И вот Генрих велит им ехать в Ричмонд и клянется всеми святыми, что изыщет самые безжалостные средства, чтобы сломить, заставить, даже уничтожить свою сестру! И Брэндон решился.
– Государь, переезд двора – дело долгое. Не позволите ли мне отбыть в Ричмонд прямо сейчас? Я желал бы попробовать повлиять на вашу сестру, и даже уверен, что у меня это получится.
Генрих удивленно вскинул рыжие брови, но потом лишь пожал плечами.
– Ты всегда был хитрым плутом, Чарльз. Что ж, рискни. Мэри с детства благоговела перед тобой, может, тебе и удастся уломать её.
Брэндон слышал смешки и перешептывание за спиной, но ему уже было все равно.

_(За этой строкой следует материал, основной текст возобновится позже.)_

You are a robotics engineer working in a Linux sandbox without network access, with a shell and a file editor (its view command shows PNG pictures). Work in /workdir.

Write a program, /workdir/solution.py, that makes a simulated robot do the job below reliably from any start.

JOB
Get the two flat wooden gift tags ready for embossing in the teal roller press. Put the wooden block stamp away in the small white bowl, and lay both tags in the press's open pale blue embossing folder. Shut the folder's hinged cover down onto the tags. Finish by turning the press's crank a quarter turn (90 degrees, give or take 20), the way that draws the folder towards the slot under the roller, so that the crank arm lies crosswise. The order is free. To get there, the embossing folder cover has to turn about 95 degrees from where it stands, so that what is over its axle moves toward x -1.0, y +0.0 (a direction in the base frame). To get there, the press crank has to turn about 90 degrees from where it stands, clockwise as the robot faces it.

Двор прибудет в Ричмонд только завтра, следовательно, у него есть время, чтобы увидеться с Мэри и переговорить с ней в стороне без посторонних.
Брэндон спешил, поэтому предпочел ехать в Ричмонд посуху, а не плыть Темзой. Как королевский конюший, он имел право взять любую лошадь, и он остановил свой выбор на соловом, невзрачном на вид коньке, который, однако, слыл самым быстрым, и не раз побеждал в скачках. Не желая привлекать к своему отъезду внимания, он отказался от свиты, сам взнуздав и оседлав солового. Чарльз понимал, как опасно ему приближаться к Мэри, но у него было, что ей сказать. И он не мог позволить, чтобы её и дальше мучили.
Когда Брэндон предстал перед королевой, доложив, что прибыл по повелению Генриха, она лишь странно поглядела на него. Катерина давно поняла, что только из-за этого человека её золовка так борется против неизбежного. И сейчас королева имела все причины не допустить его к Мэри, более того, у неё был шанс, памятуя, что Брэндон всегда был в партии её политических недругов, попросту предать его. Но королева была добрая женщина, и, как и все женщины, не могла не поддаться обаянию Чарльза Брэндона. К тому же он привез ей благую весть – завтра прибывает её Генрих. Уже одно это привело королеву в радостное настроение, и она больше думала о предстоящей встрече с супругом, нежели о том, чтобы помешать встрече (она не сомневалась) влюбленных.